So Matthew Modine thinks if we can just sit down with Osama Bin Laden everything will just be peachy. Here is the quote:

“Imagine if somebody were to really sit down with Osama Bin Ladin and say, “Listen man, what is it that you’re so angry at me about that you’re willing to have people strap bombs to themselves, or get inside of airplanes and fly them into buildings?” That would be the miracle if we can get, sit down and talk to our enemies and have a fine way for them to hear us.”

Retarded and unrealistic as that is, I think this quote is even worse:

“I mean, he got shot down three times!” said Modine, taking on one of McCain’s most lauded personal accomplishments. “That’s not success!” While on a bombing mission over North Vietnam, McCain was shot down and held as a prisoner of war. When McCain’s father was named commander of U.S. forces in Vietnam, the future Arizona Senator was offered an early release, but rejected it because his captors would not also released his fellow American P.O.W.s.

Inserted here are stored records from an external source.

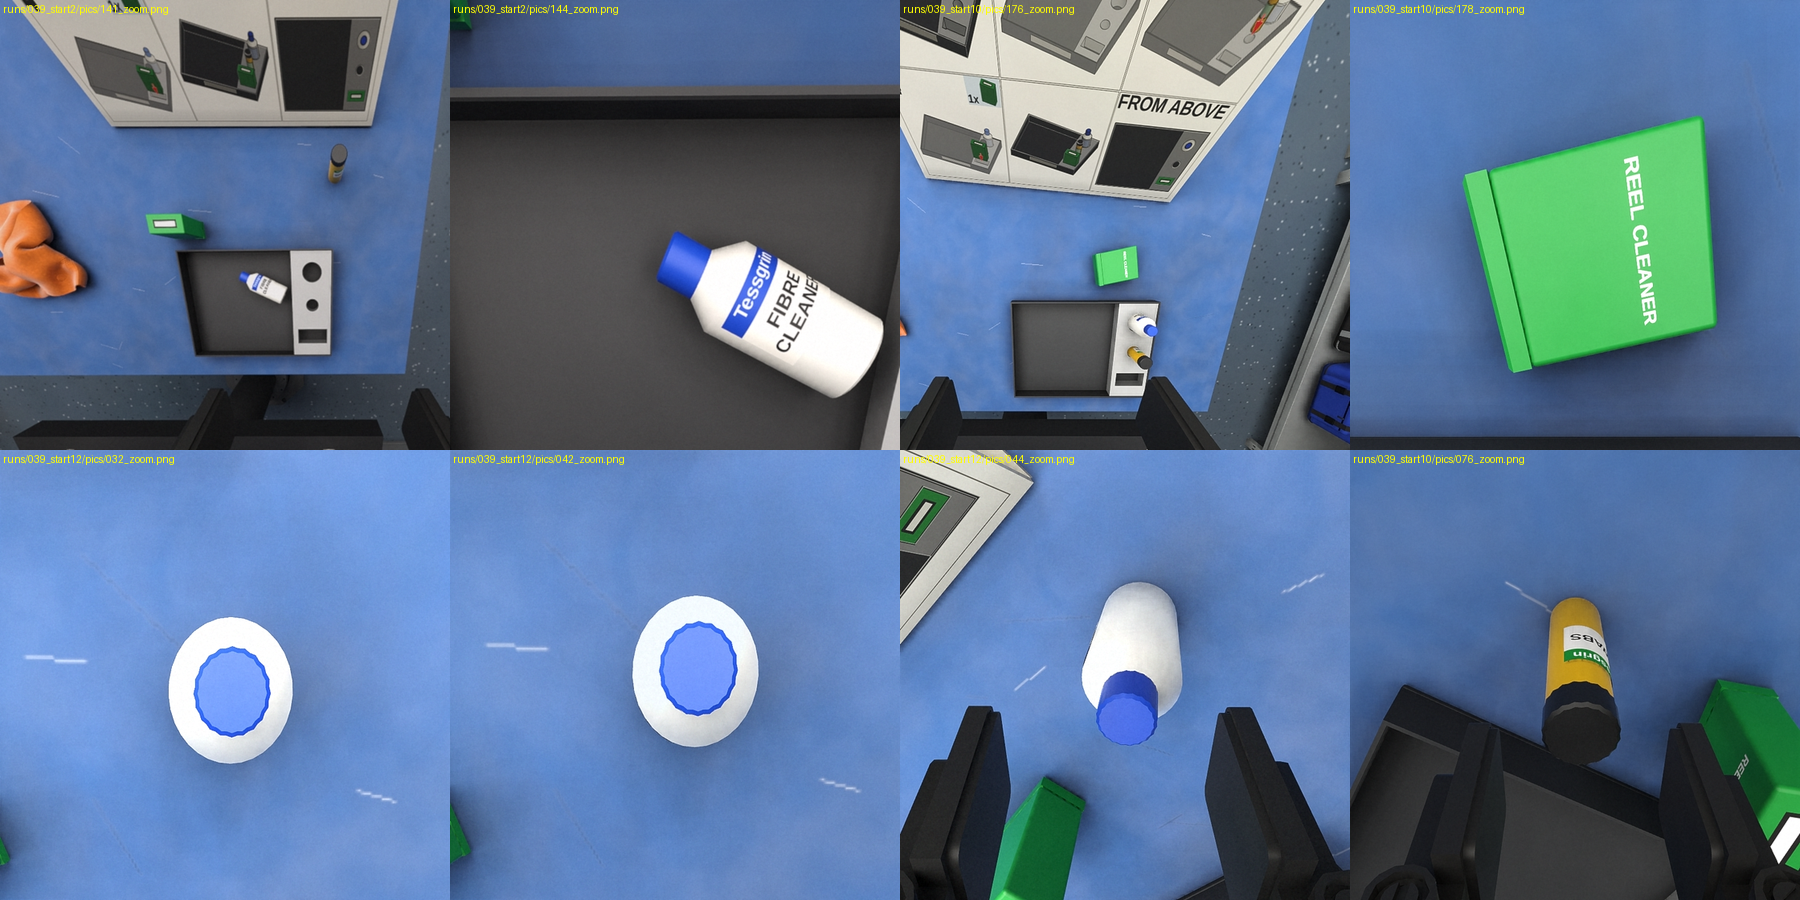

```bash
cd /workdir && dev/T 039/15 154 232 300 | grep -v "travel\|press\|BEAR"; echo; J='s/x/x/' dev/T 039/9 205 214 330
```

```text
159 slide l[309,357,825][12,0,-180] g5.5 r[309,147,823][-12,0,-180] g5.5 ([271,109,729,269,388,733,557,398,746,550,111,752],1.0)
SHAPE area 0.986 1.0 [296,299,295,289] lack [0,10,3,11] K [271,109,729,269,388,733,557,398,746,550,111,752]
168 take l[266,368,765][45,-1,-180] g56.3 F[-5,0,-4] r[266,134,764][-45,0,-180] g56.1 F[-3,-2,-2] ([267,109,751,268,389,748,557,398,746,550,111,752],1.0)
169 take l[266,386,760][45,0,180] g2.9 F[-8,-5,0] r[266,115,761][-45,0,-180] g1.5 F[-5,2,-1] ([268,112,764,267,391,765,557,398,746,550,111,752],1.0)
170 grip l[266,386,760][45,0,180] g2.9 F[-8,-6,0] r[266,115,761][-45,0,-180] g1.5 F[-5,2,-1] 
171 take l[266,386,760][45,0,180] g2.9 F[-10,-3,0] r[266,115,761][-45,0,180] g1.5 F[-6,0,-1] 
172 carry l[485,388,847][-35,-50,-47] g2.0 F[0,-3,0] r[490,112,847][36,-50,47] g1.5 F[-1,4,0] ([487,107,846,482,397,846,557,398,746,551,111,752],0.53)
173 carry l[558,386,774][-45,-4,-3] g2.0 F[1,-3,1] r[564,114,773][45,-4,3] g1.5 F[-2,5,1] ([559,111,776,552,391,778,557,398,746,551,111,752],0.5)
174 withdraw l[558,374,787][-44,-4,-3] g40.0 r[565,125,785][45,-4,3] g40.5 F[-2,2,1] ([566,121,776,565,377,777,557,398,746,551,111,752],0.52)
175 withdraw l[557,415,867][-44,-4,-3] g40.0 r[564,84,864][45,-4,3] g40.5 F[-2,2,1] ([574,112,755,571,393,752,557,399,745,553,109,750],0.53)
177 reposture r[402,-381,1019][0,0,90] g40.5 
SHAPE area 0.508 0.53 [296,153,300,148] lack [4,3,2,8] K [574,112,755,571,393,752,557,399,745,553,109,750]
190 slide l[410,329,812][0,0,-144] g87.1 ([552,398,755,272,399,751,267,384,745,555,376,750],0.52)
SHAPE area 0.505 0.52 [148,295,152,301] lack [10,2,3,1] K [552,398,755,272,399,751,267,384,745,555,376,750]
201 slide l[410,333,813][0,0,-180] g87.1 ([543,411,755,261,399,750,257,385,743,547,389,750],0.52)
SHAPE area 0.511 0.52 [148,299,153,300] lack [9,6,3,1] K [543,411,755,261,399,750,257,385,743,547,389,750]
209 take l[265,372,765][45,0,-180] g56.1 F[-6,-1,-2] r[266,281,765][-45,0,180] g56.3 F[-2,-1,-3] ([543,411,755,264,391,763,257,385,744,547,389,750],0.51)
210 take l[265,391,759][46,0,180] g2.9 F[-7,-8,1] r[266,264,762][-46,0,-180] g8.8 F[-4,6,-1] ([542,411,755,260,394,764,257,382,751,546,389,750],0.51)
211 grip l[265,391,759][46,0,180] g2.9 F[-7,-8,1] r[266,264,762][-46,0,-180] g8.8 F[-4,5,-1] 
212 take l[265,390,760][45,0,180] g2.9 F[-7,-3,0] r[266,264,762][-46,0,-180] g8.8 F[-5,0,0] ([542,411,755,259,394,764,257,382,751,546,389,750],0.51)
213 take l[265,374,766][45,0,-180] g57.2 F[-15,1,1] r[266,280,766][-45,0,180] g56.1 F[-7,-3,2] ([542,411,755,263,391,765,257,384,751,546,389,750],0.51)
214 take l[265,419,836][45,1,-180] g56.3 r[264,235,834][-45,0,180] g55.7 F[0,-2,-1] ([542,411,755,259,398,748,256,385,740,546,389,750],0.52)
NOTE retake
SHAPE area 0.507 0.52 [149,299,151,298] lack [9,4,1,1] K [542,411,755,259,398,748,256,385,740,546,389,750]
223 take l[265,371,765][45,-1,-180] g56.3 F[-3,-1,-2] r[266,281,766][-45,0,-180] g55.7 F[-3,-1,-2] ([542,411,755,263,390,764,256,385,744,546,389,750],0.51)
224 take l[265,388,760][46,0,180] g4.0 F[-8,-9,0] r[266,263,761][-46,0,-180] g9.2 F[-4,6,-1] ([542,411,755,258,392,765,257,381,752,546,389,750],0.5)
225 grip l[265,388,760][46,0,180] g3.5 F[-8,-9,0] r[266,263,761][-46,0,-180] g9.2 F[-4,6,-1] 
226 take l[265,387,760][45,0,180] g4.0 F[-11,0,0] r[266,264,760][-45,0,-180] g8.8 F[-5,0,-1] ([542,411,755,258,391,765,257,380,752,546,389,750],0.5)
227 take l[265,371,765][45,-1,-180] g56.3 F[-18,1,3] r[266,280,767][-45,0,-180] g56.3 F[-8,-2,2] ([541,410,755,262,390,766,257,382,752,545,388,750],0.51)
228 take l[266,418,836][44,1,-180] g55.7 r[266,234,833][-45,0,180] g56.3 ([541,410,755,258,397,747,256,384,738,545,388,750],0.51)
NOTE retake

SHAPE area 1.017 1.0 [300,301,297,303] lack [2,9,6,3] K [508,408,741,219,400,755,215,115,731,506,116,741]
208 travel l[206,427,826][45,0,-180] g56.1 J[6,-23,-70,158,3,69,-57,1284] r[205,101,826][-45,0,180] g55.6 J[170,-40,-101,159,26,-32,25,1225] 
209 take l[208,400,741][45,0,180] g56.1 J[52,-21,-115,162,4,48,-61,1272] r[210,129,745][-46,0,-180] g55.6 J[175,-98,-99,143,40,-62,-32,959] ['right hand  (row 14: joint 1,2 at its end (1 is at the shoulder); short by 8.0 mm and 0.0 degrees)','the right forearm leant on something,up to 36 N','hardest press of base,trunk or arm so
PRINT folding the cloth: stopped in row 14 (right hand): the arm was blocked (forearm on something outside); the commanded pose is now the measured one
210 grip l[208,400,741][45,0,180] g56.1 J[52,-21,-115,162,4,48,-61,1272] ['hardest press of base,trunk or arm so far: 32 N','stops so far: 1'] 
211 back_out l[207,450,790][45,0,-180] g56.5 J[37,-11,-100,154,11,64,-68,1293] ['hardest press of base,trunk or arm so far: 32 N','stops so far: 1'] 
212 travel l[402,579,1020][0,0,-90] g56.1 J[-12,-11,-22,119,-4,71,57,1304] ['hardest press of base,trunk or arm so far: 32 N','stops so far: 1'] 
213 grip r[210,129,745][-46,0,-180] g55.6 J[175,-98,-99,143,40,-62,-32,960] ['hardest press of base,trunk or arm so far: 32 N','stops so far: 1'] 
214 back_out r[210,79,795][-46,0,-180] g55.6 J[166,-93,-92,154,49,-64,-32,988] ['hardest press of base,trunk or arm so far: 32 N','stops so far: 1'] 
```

That kind of loyalty has earned McCain endless accolades, but Modine thinks that McCain’s rejection of the release offer is yet another example of McCain’s shortcomings. “And he wasn’t even a good prisoner of war,” said Modine. “He should have left as soon as he could. That’s what you’re supposed to do as a prisoner of war: Leave when you can. It defeats the enemy. It makes them look bad and it weakens them.”

Now I could go off and bash this douche for days, but words aren’t going to do this asshole justice. I feel like even posting the story gives him too much credit. I mean seriously?? He has been riding that Vision Quest fame since 1985. Until I read this story I didn’t even know he was still alive yet alone still acting. What a douche! ;)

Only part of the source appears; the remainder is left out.